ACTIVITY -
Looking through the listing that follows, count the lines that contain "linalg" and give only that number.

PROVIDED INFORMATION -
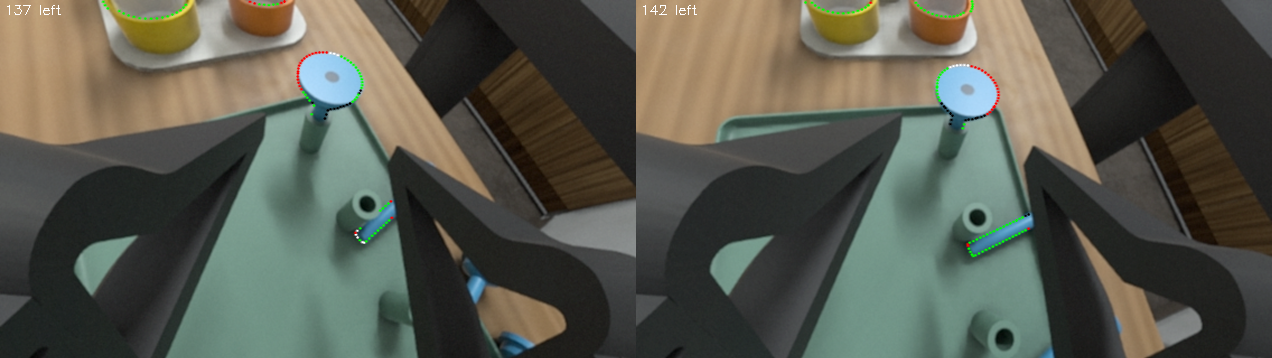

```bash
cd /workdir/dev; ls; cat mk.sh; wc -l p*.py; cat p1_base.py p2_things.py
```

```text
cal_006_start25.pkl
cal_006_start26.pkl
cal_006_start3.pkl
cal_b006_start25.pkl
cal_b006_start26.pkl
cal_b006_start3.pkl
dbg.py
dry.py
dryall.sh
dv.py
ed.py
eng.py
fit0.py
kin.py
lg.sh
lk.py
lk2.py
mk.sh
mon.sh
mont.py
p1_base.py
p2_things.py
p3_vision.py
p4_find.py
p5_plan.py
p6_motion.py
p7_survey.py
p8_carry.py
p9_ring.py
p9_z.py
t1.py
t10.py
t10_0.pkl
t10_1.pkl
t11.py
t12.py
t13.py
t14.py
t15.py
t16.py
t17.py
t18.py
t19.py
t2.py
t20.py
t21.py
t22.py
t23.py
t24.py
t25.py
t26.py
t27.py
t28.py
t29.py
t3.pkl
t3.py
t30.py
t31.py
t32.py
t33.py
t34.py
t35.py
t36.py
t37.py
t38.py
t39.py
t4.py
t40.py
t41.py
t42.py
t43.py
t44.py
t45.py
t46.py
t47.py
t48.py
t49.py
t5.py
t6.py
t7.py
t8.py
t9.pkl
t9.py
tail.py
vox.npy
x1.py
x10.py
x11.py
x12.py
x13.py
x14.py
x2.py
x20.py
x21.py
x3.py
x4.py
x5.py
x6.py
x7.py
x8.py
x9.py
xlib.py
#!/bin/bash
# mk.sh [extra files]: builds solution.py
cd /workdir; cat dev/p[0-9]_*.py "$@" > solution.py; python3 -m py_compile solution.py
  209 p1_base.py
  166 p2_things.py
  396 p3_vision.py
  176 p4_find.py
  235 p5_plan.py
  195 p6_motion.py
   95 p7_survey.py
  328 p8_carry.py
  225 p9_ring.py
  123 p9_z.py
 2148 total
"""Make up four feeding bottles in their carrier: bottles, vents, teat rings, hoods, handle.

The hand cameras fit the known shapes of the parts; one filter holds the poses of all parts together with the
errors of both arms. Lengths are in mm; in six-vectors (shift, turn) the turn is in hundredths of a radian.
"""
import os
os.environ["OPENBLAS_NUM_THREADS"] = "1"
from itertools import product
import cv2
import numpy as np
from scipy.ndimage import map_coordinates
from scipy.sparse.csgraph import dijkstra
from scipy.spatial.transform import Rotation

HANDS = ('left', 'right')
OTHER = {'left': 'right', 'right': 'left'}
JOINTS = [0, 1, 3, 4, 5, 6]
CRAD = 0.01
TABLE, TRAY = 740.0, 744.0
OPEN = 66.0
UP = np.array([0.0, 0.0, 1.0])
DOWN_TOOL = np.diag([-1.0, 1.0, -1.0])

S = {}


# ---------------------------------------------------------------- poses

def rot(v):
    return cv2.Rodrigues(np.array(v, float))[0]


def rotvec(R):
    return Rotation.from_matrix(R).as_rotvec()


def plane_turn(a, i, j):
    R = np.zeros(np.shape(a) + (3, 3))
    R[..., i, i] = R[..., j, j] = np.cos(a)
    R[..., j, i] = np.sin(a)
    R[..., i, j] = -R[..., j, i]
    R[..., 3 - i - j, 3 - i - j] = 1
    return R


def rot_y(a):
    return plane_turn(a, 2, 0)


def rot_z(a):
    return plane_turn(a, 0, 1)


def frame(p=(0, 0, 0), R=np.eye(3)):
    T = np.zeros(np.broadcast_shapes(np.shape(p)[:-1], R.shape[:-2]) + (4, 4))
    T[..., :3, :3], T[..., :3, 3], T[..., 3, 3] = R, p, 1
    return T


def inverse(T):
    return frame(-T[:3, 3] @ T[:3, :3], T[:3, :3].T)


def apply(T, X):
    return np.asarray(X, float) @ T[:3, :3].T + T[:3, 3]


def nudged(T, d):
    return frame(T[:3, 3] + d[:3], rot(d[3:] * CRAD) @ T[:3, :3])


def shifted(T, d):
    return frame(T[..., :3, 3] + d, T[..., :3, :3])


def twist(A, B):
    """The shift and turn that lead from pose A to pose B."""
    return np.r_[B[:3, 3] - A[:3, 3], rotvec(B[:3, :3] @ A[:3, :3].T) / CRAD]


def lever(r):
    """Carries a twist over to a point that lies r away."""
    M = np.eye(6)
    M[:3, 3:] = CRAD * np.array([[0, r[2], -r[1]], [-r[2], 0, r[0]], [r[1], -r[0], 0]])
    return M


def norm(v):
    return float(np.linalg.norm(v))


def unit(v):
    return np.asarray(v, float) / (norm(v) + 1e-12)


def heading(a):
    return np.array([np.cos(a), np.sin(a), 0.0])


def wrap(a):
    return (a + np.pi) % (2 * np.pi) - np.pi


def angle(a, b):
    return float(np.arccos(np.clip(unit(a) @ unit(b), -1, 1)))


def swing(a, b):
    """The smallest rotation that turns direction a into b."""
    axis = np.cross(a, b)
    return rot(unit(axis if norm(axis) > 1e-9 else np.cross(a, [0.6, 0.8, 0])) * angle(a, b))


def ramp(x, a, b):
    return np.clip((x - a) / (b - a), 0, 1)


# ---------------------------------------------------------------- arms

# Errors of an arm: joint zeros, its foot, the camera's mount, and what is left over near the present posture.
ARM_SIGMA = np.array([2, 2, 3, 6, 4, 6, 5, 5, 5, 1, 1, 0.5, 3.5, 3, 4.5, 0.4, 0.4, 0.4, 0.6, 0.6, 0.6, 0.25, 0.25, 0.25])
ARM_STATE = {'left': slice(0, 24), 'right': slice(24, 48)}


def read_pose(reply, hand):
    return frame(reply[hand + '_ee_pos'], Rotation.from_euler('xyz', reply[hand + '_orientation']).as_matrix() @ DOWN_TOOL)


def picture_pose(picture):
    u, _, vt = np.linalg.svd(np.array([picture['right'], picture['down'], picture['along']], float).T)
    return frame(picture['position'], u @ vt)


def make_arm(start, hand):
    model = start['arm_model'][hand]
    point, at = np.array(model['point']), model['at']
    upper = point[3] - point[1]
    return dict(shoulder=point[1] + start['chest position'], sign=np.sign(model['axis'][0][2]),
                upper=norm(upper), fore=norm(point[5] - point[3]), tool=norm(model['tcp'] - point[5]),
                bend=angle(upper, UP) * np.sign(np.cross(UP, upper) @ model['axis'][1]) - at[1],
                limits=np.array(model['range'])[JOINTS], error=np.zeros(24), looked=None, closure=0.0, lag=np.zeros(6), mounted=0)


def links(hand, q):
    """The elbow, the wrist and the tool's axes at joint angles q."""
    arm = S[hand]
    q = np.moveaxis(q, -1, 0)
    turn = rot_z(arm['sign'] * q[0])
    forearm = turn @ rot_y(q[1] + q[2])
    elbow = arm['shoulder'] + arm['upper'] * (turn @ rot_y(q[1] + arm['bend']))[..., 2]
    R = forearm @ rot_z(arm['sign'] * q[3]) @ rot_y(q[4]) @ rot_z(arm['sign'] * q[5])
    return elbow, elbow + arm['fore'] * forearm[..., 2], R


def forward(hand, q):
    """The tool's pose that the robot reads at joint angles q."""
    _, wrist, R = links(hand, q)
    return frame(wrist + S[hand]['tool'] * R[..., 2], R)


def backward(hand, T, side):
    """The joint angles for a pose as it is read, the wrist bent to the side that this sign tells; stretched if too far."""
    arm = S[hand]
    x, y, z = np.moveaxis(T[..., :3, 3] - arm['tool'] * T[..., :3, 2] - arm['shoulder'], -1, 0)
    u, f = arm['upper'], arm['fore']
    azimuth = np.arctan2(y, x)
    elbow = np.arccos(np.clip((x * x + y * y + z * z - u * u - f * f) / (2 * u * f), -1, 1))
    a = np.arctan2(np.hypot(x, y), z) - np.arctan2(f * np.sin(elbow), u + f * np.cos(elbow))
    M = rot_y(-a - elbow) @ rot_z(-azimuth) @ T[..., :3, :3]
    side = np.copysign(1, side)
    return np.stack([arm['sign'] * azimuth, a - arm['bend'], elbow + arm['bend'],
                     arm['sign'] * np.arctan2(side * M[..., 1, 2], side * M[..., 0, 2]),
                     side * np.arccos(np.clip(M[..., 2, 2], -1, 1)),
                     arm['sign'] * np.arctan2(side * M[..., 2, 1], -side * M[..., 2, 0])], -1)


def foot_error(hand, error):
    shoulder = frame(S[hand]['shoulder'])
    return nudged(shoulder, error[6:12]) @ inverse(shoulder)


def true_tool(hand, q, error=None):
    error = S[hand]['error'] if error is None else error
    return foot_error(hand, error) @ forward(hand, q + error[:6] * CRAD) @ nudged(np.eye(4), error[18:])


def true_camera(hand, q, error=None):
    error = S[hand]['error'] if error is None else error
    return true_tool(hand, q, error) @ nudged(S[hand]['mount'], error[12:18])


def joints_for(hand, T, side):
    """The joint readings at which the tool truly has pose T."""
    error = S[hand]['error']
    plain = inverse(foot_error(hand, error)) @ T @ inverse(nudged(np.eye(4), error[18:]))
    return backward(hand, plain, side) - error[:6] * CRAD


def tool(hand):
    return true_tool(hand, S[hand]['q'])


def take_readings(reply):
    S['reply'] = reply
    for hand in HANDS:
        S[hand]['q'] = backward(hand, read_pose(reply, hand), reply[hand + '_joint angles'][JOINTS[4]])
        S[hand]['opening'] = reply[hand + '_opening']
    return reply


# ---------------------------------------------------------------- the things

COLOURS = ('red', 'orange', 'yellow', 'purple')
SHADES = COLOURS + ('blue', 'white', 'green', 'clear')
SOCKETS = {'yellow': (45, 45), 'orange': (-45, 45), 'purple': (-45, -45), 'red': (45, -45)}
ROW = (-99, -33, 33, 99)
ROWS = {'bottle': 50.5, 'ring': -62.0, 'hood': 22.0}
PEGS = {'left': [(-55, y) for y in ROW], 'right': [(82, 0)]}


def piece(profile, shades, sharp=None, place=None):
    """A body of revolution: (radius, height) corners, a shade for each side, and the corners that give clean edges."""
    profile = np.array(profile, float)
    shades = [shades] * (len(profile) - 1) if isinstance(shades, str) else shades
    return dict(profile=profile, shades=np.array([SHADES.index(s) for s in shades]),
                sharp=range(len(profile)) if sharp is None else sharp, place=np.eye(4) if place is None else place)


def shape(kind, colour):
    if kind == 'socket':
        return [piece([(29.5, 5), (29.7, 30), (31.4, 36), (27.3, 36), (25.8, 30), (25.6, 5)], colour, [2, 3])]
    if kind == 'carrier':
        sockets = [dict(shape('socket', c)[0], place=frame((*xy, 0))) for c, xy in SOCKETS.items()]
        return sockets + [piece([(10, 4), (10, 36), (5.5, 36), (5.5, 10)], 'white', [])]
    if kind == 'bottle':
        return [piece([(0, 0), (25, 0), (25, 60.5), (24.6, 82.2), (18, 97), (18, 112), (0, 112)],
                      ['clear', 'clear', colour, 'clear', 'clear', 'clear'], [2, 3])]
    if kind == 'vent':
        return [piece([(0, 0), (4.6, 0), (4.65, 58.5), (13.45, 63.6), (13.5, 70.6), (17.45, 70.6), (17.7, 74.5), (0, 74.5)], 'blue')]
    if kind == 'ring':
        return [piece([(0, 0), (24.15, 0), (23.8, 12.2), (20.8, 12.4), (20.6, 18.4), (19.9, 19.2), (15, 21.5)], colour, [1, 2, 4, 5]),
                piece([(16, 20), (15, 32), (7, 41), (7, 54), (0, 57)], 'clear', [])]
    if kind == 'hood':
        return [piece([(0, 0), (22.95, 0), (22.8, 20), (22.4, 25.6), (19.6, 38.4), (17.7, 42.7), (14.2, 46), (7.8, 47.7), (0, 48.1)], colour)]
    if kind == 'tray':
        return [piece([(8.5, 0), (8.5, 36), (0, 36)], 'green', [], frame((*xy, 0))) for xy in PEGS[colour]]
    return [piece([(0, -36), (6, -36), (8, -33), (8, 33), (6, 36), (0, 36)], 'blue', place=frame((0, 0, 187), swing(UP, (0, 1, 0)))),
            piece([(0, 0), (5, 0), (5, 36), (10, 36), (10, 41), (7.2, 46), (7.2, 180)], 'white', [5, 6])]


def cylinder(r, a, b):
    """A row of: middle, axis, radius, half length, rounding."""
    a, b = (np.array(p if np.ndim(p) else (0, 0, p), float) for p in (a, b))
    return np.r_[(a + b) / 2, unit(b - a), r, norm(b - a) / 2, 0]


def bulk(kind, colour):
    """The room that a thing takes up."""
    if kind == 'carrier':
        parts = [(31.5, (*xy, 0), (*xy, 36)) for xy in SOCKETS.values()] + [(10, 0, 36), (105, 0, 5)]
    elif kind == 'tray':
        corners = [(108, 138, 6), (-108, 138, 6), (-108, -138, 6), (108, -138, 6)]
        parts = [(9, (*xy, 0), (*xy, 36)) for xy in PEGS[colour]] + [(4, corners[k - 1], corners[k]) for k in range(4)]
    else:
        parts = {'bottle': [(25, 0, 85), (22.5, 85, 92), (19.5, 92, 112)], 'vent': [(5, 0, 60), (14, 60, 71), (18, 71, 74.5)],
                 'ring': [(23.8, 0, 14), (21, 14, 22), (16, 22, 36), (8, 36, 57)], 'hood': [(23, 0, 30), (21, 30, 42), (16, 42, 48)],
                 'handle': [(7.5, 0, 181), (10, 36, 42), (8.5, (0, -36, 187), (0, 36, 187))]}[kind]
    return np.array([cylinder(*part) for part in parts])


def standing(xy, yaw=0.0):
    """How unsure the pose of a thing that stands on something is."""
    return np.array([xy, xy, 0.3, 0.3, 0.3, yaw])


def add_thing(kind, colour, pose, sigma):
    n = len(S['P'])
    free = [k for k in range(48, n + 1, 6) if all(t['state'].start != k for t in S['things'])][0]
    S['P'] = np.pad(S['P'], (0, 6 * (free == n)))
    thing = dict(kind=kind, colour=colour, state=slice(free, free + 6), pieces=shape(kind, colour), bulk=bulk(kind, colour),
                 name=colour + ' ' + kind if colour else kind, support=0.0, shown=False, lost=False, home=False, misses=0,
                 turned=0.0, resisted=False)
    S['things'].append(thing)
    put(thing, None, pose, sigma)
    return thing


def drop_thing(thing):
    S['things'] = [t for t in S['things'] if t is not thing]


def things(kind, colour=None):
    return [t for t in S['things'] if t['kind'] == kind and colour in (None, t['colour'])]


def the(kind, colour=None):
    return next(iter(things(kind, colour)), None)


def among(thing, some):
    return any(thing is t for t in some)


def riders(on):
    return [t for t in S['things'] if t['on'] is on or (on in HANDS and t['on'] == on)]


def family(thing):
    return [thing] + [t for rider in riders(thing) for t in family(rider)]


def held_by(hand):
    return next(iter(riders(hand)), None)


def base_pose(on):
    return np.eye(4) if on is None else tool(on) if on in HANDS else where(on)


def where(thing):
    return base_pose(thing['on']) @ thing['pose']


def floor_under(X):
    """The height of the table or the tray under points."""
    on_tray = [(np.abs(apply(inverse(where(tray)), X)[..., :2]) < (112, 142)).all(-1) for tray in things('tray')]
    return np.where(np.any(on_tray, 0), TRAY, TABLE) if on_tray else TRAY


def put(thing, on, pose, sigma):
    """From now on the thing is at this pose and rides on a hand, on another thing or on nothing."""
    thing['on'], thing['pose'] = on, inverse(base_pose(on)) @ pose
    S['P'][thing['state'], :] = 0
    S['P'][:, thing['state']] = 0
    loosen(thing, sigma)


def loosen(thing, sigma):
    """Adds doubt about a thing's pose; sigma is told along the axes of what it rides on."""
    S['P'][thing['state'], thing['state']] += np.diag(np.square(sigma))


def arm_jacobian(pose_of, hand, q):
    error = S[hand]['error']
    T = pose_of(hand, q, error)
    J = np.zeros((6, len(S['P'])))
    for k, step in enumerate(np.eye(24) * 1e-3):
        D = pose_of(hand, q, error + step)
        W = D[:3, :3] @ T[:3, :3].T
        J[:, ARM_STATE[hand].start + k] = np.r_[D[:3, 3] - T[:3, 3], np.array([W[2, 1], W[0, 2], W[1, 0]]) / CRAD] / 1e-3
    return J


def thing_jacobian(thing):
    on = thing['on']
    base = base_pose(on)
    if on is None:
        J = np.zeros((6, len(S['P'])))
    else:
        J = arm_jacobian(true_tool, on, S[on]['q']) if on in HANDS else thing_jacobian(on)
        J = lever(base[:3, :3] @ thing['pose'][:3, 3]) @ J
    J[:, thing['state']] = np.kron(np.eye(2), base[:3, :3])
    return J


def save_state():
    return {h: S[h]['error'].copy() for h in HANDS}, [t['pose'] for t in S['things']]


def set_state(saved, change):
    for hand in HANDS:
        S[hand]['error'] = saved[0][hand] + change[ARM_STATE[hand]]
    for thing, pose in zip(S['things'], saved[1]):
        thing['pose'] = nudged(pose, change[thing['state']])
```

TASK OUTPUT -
2